Sono nato a Misano Monte il 13 ottobre del 1953 e ho vissuto i primi tre anni in campagna con i genitori e i nonni. Quindi ci siamo trasferiti alle Fontanelle di Riccione e lì sono cresciuto. Ho frequentato il catechismo per la Prima Comunione e la Cresima presso le suore Maestre Pie, a Riccione Paese, nella parrocchia di San Martino, alla chiesa vecchia. In quegli anni ho visto con gli occhi di bambino la nascita della nuova parrocchia delle Fontanelle e, come ministrante, ho seguito l’impegno del parroco incaricato, don Gino. Ho iniziato il mio percorso al Seminario minore di Rimini (per gli studenti delle medie e delle superiori), l’edificio dove ci sono oggi le scuole Marvelli, dal 1964 al 1972. Un’esperienza fantastica. Ho studiato al liceo classico Giulio Cesare. Tra i miei coetanei c’erano don Danilo Manduchi, don Paolo Donati.

Una volta divenuto sacerdote, ho fatto per tre anni l’assistente in Seminario ai gruppi dei piccoli. Poi, per 18 anni sono stato parroco a Borghi e frazioni vicine, facendo anche i primi esperimenti di zona pastorale. Dopo, per 17 anni sono stato parroco a Marina Centro, nella parrocchia di San Girolamo, e per un biennio ho abitato anche a San Nicolò con don Dino Paesani, don Vittorio Metalli e don Alessandro Zavattini. Sette anni fa sono stato mandato al Crocifisso, la parrocchia di S. Andrea dell’Ausa.

Vengo dalla campagna, dalla periferia. Un’inclinazione al lavoro ‘manuale’ mi ha sempre accompagnato e mi stimola anche oggi. Ho insegnato due anni religione all’Einstein, e qualche anno nelle scuole Medie ed Elementari del tempo. Mentre ero parroco a Borghi mi è stato chiesto anche di accompagnare per alcuni anni i seminaristi di teologia al Seminario regionale di Bologna. Per un certo periodo sono stato responsabile dei diaconi permanenti della nostra Diocesi e incaricato del GRIS, il gruppo di informazione sulle sette. Rimane, al di là di tutto questo, che mi piace ‘fare’, produrre qualcosa.

Quando mi sono trovato a Borghi avevo 28 anni: era una parrocchia di campagna e cercavo di tessere una rete di relazioni con le persone e altri sacerdoti. Come facevo? Andavo nel bar a parlare con la gente, ho provato anche a giocare a carte con loro. Oppure andavo nei campi ad aiutare la gente a lavorare la terra. Non era il mio posto, ovviamente, me lo facevano capire. Ma era un periodo nel quale cercavo, con ogni mezzo, e ogni strada, di costruire una comunità viva.

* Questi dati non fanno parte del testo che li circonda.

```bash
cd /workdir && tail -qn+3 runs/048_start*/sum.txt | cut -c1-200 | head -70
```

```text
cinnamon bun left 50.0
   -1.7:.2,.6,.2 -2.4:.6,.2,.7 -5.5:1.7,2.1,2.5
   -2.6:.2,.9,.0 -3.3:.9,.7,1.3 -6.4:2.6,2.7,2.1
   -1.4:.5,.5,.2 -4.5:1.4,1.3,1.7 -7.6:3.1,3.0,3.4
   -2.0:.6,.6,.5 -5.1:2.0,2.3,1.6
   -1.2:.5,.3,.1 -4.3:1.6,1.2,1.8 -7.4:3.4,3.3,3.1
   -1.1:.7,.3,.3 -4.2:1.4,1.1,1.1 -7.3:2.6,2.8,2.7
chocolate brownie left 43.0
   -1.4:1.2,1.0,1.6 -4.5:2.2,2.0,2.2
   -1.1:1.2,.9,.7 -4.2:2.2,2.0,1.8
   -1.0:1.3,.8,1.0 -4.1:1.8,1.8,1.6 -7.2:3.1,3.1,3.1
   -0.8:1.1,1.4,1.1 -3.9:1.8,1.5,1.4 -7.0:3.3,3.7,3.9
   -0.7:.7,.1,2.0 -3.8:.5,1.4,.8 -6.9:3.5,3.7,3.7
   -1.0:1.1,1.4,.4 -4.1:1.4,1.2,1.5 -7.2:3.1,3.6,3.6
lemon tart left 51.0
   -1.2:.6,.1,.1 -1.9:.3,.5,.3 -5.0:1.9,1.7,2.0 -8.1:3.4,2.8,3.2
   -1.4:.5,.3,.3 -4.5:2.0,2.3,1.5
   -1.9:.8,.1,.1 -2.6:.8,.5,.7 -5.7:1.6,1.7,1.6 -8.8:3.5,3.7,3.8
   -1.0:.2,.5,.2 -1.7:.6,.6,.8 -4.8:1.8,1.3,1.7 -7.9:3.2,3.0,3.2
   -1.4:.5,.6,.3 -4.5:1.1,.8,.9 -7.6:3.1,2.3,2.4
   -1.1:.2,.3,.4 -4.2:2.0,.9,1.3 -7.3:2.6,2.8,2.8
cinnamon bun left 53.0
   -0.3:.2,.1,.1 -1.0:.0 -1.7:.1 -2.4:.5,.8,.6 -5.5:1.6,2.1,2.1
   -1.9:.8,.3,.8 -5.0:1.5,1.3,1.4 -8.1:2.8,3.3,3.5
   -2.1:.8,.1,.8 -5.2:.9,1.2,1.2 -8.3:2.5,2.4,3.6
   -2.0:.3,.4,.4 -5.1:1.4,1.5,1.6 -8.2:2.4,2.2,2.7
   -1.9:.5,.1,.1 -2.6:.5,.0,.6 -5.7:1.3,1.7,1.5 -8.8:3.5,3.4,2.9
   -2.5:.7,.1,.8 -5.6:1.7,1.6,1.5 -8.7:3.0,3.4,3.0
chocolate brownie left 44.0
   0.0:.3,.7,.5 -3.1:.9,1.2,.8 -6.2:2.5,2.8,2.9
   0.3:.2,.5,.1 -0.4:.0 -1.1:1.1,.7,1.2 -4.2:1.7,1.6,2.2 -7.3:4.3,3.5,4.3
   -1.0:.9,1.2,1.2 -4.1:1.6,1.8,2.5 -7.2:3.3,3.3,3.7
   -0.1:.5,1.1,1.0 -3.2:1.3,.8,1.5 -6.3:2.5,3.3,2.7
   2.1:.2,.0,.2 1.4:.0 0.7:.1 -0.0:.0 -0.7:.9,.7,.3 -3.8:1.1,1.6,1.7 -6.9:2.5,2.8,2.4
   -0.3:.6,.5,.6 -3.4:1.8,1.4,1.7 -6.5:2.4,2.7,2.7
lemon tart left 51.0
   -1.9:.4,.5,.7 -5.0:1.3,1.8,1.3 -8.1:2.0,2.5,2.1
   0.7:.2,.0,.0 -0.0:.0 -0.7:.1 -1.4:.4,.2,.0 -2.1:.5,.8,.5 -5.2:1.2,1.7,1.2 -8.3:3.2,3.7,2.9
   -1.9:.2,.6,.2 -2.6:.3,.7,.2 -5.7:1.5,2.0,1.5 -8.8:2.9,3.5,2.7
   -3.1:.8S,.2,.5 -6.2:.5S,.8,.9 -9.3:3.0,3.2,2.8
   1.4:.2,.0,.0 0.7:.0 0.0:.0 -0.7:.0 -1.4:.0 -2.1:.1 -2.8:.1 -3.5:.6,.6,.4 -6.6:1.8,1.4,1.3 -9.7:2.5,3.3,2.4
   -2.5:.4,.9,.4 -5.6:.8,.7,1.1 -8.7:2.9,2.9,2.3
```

Il mio impegno è quello a portare la vita buona del vangelo nel territorio e negli ambienti di vita. E poi certamente la corresponsabilità nella vita comunitaria, anche se oggi le persone non sono così attive come in passato e tendono a defilarsi. Purtroppo, molti vivono la parrocchia come un centro sociale, un’elargizione di servizi, ma si mettono poco in gioco. Ecco, la parrocchia è di tutti ed è un luogo vitale se ciascuno si coinvolge. È questo lo stile con il quale desidero continuare il mio impegno di parroco.

La parrocchia è “chiesa presso le case”, come dice l’etimologia greca della parola. Dobbiamo essere una comunità missionaria.